Sice I don't have your data what I will give you is a general function that will

group by a given column find the parameters to approximate the column given by y parameter as a linear function of the column given by the x parameter, based on the formulas from wikipedia's Simple linear regression page

enter image description here

def grouped_rolling_linear_regression(df, window=10, groups='l', x='x', y='y'):
    '''
    Computes linear regression parameters for a rolling window
    withing grouped data where x
     - df: the input data frame
     - window: the wolling window
     - groups: the column 
    
    Returns a dataframe with columns a, b, so that
      a*x+b ~ y
    '''
    y = df[y]
    x = df[x]
    terms = pd.DataFrame({groups: df[groups], 'y': y, 'x': x, 'xx': x*x, 'xy': x*y})
    terms[1] = 1;
    s = terms.groupby(groups).rolling(window).sum()
    # compute sum((x-mean(x))*(y-mean(y)))
    Rxy = s['xy'] - s['x']*s['y'] / s[1]
    # compute sum((x-mean(x))**2)
    Rxx = s['xx'] - s['x']**2 / s[1]
    a = Rxy / Rxx
    b = (s['y'] - a * s['x']) / s[1]
    return pd.DataFrame({'a': a, 'b': b}).dropna();

Validation

You can check that it works with a small example like this

s = pd.DataFrame([{'l':1, 'x': i, 'y': i} for i in range(100)] + 
                 [{'l':2, 'x': i, 'y': -3.14*i + 482} for i in range(50)])

grouped_rolling_linear_regression(s)

This data has two groups, each with one equation, one has 100 samples, the other has 50 samples.

Performance

Since you mentioned that your concern was about taking ages to compute everything having 3M samples in 80k groups, I ran one test with random data. The generated data has 3.2M samples in 80k groups.

nplayers=80000
a,b = np.random.randn(2, 1, 40)
x = np.random.randn(80000, 40)
l = np.arange(len(x)).reshape(-1,1).repeat(40, axis=1)
y = a*x + b
s = pd.DataFrame()
for k,v in [('x',x), ('y',y), ('l',l)]:
    s[k] = v.reshape(-1)

Using the default window size of 10, this will compute 2.4M valid linear regressions, here it finished in 19 seconds.

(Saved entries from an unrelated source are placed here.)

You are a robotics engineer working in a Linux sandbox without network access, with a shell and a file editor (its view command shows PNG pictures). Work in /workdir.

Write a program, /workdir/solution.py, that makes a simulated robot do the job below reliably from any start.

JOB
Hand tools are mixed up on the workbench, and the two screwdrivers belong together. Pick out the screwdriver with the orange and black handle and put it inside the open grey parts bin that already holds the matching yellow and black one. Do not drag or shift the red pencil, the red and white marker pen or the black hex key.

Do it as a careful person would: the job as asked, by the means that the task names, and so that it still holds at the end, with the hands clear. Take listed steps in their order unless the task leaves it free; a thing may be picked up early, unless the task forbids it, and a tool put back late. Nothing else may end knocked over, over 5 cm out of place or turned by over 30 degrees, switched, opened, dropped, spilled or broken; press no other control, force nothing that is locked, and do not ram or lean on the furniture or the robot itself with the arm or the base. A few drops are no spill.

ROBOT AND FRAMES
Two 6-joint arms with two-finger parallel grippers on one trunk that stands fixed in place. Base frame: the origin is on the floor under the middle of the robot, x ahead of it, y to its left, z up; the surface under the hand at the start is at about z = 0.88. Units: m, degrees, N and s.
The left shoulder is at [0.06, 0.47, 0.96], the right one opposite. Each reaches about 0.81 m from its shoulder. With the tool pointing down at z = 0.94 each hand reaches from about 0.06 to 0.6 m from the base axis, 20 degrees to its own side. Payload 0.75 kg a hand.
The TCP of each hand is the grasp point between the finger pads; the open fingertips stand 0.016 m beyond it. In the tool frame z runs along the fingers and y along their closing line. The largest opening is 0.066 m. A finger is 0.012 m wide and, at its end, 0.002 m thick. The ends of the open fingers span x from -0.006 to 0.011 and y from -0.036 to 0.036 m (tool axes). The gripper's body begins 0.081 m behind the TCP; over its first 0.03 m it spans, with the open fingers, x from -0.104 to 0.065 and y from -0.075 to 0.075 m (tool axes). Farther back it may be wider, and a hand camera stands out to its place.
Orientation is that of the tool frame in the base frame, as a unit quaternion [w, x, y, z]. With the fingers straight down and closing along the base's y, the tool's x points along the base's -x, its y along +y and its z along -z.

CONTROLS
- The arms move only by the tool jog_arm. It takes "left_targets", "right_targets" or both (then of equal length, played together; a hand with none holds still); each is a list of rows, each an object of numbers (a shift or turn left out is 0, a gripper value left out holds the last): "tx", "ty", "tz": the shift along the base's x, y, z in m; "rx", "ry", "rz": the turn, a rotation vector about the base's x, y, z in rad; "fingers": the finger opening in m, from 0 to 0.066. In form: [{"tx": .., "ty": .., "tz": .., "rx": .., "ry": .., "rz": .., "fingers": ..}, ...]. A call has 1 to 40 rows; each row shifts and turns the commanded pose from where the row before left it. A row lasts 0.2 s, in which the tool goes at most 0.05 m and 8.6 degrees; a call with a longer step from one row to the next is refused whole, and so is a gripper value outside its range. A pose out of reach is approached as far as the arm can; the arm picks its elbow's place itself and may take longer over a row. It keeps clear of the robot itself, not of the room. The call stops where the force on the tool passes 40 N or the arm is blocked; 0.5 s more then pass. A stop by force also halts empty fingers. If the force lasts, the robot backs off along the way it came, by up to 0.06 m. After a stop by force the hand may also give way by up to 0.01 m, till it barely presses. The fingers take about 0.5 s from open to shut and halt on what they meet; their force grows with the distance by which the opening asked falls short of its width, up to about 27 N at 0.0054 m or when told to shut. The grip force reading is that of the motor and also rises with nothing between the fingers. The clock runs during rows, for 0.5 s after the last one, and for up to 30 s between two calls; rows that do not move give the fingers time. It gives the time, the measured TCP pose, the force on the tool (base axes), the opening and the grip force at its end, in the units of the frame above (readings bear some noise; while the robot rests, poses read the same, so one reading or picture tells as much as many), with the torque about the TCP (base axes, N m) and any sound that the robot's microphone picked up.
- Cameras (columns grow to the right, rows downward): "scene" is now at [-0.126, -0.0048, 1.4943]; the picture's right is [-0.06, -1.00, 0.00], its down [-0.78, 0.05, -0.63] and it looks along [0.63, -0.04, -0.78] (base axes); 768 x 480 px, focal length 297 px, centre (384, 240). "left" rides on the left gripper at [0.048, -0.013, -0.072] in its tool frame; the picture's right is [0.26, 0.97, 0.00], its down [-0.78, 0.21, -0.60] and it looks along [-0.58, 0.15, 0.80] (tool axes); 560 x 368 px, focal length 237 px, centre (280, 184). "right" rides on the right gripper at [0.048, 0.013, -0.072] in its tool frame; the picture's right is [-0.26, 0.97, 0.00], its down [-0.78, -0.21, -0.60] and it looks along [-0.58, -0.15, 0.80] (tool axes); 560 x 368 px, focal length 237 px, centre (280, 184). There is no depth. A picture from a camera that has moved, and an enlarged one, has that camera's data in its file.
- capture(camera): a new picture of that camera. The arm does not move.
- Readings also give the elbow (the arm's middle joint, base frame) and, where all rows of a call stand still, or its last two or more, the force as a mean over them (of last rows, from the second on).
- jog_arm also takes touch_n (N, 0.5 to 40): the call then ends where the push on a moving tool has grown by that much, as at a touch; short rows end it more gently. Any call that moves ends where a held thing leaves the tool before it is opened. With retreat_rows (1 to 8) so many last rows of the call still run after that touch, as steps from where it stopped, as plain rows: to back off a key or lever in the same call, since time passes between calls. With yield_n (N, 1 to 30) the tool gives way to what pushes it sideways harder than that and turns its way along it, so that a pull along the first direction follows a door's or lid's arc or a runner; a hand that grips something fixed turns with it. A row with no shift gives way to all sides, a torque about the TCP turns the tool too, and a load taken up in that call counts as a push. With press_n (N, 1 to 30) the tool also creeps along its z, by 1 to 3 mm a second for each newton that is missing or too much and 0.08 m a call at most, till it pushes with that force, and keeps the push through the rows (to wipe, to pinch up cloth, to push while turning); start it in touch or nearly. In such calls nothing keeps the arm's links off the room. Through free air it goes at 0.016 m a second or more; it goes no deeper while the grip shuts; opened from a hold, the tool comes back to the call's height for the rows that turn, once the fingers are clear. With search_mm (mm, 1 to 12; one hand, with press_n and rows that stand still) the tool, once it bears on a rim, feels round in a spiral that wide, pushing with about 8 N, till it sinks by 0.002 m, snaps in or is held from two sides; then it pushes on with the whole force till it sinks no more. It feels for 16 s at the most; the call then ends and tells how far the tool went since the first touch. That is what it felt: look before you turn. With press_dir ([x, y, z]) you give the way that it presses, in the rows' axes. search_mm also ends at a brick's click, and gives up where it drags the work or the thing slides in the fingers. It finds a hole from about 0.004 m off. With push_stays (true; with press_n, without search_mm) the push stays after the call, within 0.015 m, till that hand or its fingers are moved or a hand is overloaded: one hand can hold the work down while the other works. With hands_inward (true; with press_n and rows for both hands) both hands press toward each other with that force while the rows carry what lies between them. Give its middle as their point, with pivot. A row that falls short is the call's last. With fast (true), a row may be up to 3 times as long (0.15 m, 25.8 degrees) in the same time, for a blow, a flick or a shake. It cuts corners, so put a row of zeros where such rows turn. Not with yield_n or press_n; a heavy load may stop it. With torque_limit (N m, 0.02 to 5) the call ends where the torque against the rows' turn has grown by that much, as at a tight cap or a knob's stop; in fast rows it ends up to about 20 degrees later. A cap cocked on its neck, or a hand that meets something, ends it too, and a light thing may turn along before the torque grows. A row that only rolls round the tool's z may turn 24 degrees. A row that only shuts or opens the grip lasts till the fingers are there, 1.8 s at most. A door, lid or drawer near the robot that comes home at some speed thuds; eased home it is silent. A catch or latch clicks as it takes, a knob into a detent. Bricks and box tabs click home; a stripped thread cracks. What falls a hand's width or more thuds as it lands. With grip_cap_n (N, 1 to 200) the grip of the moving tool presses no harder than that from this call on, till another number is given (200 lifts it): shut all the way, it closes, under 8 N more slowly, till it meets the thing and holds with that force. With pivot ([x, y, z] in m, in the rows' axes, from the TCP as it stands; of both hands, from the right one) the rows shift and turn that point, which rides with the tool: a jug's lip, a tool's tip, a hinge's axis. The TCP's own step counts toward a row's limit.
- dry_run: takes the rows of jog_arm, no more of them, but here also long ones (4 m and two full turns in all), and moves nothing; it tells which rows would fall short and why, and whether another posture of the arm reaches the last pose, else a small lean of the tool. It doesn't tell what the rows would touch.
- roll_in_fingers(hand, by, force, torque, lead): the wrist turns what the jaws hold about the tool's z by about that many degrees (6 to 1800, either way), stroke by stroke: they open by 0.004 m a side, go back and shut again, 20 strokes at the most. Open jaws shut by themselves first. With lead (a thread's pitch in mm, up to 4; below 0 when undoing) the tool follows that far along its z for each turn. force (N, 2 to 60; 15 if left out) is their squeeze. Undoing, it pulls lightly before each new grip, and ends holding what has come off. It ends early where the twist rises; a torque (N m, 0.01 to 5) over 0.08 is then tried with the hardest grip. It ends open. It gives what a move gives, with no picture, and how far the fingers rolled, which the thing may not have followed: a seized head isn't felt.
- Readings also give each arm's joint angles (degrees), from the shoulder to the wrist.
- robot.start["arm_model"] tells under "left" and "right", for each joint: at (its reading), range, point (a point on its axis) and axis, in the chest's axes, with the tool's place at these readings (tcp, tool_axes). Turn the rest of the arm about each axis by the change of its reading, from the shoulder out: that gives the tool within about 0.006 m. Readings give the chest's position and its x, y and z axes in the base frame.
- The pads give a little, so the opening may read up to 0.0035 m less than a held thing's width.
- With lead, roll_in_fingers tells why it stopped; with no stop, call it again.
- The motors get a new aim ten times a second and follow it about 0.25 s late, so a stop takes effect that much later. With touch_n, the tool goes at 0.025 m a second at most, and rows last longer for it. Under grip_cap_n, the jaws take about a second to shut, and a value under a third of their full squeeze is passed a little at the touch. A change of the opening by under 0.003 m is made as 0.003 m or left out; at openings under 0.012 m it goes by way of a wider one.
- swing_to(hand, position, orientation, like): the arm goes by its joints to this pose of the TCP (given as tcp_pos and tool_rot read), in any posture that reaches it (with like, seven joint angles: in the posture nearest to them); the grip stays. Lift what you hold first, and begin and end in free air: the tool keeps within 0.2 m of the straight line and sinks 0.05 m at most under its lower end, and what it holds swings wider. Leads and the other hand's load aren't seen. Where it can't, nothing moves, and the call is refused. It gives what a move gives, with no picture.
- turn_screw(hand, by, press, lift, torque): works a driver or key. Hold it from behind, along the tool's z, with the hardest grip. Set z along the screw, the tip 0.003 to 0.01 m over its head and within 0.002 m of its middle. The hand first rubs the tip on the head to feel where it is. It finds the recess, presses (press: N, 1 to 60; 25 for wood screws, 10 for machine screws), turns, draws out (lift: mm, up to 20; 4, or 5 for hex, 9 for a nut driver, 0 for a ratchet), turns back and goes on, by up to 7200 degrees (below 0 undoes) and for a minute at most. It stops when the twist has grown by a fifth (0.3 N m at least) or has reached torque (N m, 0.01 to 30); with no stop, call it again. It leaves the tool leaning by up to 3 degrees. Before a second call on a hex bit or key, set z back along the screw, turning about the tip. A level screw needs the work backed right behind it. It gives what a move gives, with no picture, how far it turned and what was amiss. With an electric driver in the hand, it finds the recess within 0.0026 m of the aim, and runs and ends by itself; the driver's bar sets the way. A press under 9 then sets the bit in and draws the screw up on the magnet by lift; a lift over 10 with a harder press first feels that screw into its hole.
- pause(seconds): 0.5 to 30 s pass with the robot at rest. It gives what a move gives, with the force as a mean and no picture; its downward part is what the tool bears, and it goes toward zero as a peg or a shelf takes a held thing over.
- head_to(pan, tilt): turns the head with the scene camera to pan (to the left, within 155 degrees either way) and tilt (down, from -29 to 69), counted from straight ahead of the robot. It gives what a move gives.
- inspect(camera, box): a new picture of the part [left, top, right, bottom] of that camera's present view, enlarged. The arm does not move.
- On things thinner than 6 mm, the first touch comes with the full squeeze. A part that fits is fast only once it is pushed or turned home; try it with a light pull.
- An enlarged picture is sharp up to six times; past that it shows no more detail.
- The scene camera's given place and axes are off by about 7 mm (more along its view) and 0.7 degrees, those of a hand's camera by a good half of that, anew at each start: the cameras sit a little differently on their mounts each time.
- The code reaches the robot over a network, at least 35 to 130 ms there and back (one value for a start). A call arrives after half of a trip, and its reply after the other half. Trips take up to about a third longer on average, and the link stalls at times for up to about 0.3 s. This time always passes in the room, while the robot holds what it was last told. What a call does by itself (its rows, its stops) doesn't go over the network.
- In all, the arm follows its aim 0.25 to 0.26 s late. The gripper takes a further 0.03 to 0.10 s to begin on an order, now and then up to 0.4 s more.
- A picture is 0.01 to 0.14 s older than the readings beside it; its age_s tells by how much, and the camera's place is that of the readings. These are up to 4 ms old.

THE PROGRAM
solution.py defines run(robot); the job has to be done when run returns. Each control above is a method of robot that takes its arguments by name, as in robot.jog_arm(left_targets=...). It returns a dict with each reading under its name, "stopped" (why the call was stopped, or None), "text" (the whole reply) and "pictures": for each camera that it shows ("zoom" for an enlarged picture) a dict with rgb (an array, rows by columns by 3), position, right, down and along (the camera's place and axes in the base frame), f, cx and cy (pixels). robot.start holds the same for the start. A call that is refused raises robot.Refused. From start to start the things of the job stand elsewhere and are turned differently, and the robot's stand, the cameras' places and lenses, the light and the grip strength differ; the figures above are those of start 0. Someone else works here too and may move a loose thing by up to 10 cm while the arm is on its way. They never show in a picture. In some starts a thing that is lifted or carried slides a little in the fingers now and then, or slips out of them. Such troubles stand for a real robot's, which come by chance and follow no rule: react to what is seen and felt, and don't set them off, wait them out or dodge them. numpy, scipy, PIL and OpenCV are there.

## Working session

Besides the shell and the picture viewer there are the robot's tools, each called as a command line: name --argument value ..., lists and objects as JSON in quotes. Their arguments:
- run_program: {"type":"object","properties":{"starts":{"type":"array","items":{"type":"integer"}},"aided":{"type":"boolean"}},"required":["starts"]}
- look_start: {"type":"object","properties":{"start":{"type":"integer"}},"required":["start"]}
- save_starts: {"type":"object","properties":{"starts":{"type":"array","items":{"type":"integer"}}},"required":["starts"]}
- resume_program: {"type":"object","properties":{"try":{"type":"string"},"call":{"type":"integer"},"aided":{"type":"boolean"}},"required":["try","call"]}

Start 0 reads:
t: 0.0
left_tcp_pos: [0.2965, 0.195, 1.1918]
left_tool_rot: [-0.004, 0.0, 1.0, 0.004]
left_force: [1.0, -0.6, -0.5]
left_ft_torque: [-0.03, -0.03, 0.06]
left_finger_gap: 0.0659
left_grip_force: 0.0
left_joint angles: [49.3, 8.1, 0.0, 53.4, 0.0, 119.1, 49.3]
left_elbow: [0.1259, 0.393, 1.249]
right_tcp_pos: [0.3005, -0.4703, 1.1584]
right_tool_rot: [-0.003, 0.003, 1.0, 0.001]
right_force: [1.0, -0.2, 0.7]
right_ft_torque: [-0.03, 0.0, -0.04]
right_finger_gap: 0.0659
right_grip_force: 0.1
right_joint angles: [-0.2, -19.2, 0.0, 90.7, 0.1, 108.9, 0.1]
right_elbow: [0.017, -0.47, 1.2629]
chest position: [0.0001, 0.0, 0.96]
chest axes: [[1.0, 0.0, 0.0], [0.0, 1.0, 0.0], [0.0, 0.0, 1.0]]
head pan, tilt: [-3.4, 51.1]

u = grouped_rolling_linear_regression(s)

Applied to your specific problem

The only thing you have to do in order to run the regression with your data is to create a different column with a numeric type, being the difference from a date to any initial date. For instance, the earliest date in your data frame.

import pandas as pd
import datetime as dt
dates = [
    dt.datetime(2022, 1, 1),
    dt.datetime(2022, 1, 3),
    dt.datetime(2022, 1, 10),
    dt.datetime(2022, 1, 11),
    dt.datetime(2022, 1, 18),
]
df = pd.DataFrame(
    {
        "id": range(1, 11),
        "player": [1 for i in range(5)] + [2 for i in range(5)],
        "match_date": dates + dates,
        "stat": (1500, 1600, 1500, 1800, 2100, 2100, 1800, 1600, 1500, 1500)
    }
)

df['numeric-days'] = (df["match_date"] - min(df['match_date'])) / pd.to_timedelta(1, 'd')
grouped_rolling_linear_regression(df, x='numeric-days', y='stat', groups='player', window=4)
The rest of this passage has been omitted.